Friday, July 30, 2010

a particularly long post about a particularly bad day (also to be known as St. John's, day one)

We get out of our cab from the airport with only our suitcases and dogface with us. Everything else is on a moving truck which will arrive the following week. We arrive at the house we'd taken a risk on over the internet, and we are in awe.

The house is not more than twelve feet wide from the outside. The steps are rotting. It's detached, but within five inches from the house on the left.

There to greet us is Cecila. She lives next door. She has an unlit, half-smoked cigarette stuck to her bottom lip. She has our keys in one hand and a distinct wiry white beard.

"Landlord ain't here to meet ya yet, she'll be along. She's after picking up the kids from school" She says as she hands the keys over. She is very chatty. We try to make polite conversation with her, but are really anxious to get inside and assess the situation we've gotten ourselves into. Finally, she lets us go, with a warning to keep the back gate padlocked. "Them kids here, y'know, they'll be after stealing your plants if you don't".

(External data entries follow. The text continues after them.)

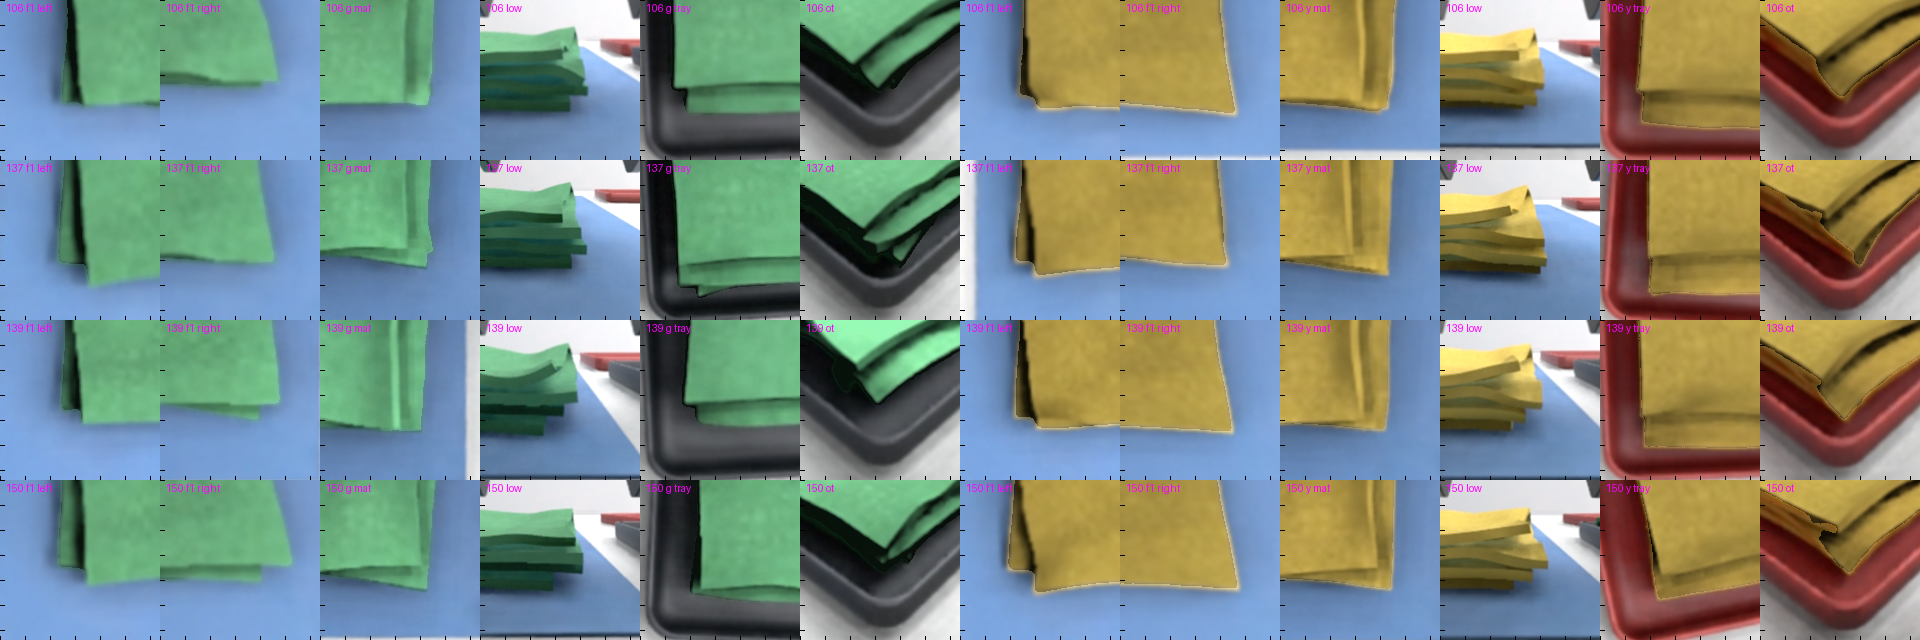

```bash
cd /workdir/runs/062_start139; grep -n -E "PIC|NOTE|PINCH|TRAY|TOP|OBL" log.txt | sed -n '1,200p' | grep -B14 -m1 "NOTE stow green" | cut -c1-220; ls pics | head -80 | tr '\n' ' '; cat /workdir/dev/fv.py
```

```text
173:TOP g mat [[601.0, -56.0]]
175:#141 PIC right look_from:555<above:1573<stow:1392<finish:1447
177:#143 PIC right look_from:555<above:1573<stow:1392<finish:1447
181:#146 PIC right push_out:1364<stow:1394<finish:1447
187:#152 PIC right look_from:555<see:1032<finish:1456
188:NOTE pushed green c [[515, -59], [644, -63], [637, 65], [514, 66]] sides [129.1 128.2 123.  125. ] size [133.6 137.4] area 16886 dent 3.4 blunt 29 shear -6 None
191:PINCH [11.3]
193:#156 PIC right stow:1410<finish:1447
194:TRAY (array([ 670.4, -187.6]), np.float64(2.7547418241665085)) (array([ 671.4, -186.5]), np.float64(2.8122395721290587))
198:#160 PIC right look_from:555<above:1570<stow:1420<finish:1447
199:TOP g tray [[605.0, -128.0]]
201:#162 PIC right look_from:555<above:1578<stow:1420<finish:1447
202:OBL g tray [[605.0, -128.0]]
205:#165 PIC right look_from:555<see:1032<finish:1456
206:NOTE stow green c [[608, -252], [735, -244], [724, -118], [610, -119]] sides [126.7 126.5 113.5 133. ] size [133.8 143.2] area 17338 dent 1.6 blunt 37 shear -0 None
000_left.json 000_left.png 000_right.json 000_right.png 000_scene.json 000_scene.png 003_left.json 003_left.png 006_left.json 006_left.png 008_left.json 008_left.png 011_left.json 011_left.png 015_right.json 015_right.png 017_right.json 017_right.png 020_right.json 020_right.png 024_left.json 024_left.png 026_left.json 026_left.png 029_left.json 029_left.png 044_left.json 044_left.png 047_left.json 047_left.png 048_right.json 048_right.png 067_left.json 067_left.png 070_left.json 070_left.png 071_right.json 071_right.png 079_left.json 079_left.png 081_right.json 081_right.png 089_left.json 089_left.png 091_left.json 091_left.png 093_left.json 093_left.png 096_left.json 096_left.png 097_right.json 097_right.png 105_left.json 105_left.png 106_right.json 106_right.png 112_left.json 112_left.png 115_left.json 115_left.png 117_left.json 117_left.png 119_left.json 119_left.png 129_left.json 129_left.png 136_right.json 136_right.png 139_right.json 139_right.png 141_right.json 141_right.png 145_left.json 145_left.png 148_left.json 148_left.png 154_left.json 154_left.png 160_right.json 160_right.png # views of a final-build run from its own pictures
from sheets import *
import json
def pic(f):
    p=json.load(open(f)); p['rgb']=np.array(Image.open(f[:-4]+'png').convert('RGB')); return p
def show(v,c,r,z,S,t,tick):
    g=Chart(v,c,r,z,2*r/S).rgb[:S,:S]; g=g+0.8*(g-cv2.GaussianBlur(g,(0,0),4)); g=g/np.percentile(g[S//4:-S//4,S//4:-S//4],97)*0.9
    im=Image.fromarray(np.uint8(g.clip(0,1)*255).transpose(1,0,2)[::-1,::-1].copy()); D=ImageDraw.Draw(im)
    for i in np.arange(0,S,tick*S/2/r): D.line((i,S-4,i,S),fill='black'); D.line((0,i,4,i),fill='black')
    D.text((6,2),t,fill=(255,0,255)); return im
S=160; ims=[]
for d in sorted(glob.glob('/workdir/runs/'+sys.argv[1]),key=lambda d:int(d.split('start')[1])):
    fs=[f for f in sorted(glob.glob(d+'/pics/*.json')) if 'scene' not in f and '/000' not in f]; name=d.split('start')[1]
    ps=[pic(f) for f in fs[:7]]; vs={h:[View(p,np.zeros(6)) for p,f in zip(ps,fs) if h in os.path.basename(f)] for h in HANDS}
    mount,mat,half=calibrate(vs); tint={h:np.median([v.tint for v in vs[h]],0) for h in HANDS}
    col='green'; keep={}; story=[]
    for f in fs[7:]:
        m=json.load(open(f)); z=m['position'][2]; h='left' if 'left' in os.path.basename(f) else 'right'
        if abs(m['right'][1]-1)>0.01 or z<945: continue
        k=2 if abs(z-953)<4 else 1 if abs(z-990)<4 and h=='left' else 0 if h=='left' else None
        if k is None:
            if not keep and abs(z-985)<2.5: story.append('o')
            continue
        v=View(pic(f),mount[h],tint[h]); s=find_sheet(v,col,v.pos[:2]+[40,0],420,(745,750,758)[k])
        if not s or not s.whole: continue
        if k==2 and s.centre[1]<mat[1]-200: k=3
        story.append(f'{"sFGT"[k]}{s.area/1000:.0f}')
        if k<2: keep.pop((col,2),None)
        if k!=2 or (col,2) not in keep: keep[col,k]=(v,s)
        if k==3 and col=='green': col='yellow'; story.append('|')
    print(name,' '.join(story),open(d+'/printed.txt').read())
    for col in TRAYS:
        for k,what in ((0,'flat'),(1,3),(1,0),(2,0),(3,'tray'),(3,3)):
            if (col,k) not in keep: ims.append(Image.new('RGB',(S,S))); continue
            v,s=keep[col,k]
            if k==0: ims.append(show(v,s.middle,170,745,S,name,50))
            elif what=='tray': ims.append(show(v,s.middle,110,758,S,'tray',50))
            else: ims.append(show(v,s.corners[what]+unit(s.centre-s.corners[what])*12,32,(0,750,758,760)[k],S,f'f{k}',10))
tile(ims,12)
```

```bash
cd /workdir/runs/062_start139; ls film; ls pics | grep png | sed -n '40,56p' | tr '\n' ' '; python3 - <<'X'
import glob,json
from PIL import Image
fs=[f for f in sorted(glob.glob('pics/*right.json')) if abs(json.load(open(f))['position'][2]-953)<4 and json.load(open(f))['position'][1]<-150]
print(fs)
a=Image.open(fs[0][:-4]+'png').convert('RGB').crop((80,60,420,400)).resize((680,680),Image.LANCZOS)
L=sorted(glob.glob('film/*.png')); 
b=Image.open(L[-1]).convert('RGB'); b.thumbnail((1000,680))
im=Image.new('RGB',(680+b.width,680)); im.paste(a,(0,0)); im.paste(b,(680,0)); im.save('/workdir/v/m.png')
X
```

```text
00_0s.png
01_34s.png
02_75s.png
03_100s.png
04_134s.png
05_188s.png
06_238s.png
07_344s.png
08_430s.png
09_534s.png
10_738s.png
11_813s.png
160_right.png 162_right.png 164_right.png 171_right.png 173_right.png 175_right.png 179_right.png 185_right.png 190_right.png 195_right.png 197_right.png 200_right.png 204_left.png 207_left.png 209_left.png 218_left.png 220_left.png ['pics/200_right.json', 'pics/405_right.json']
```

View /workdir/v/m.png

Great. We enter our house, and it's as bad from the inside as it is from the outside. It's immediately clear that any furniture designed to accomodate an adult human will not fit here.

Next to come by is Cecelia's husband Danny. He posesses not one, not two, but three! of his own teeth! And has the thickest Newfoundland accent you could possibly imagine. He talks for a good five minutes, pausing to laugh at his own jokes, but the only thing I can understand is something about mowing the grass in the back garden. He finally leaves, and Kyle and I exchange a what-the-fuck look. We continue to tour the house, noticing a distinct bow in the kitchen ceiling where the bathtub resides upstairs and a spongy area in the floor beside the toilet. We are both under five foot-eight, and we can touch the ceilings on two of the three floors in this house. Three of four, if you count the basement, where we both hit our heads and the air is thick with mold spores. Kyle can (and has) hit his head on the main stairway if he's not careful.

The landlady shows up. She is young and pretty and nice, and her two young boys are very cute. She refers to them with maddening affection, usually saying 'yes my love' or 'no my darling'. When they begin to swing on the stair banisters, exposing to us the instability due to rot at the base, she looks at us nervously. She tells us she is willing to tear up our lease, knowing it must have been hard to come from so far without being able to properly pick something. We jump on that shit almost immediately.

When she leaves, we sit down on the floor in the eight-by-ten living room, defeated. I may or may not have started to sob and whimper about how I want to go home. Kyle holds me, and agrees.

Later, we trek out to Canadian Tire to buy an air mattress to sleep on and a shower curtain. The directions we're given makes it sound like a ten to fifteen minute walk, but it's really more like an hour. And literally uphill both ways. On the way back, my sandal breaks and I finish the walk one-shoed and teary again.

While Kyle sets up the air mattress, I let the dog out into the backyard. She has a pee, and then starts to roll in the grass in cat shit. It takes all my personal strength not to kill her on the spot.

Things have gotten better since then, but that first day was one of the worst of my life. And our mattress doesn't fit up the stairs here, so we are still sleeping on the fucking air mattress.